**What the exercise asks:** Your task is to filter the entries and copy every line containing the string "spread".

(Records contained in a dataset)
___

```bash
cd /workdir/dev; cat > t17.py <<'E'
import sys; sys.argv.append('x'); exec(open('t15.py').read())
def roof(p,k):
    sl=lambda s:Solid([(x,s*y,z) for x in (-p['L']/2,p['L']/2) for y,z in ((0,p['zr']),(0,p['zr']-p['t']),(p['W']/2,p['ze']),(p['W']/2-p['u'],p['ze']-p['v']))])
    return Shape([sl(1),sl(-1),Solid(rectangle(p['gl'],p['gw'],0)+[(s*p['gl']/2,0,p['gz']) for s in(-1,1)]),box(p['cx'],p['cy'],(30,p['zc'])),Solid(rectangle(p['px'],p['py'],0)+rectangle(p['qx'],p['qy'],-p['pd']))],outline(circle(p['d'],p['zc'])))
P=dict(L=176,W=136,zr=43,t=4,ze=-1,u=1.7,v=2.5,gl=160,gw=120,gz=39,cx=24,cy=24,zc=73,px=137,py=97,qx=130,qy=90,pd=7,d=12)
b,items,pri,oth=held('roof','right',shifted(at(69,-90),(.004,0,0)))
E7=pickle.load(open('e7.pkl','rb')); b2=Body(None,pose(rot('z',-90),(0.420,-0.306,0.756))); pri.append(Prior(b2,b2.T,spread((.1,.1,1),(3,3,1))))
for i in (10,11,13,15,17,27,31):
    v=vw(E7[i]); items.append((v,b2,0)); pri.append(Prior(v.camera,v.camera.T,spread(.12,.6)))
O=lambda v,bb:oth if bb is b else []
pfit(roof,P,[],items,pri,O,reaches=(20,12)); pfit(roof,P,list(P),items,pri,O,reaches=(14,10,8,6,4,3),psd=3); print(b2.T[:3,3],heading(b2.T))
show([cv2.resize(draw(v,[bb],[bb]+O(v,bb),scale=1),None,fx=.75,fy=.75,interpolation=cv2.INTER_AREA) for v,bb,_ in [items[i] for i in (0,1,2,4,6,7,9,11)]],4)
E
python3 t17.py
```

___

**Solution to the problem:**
E7=pickle.load(open('e7.pkl','rb')); b2=Body(None,pose(rot('z',-90),(0.420,-0.306,0.756))); pri.append(Prior(b2,b2.T,spread((.1,.1,1),(3,3,1))))
    v=vw(E7[i]); items.append((v,b2,0)); pri.append(Prior(v.camera,v.camera.T,spread(.12,.6)))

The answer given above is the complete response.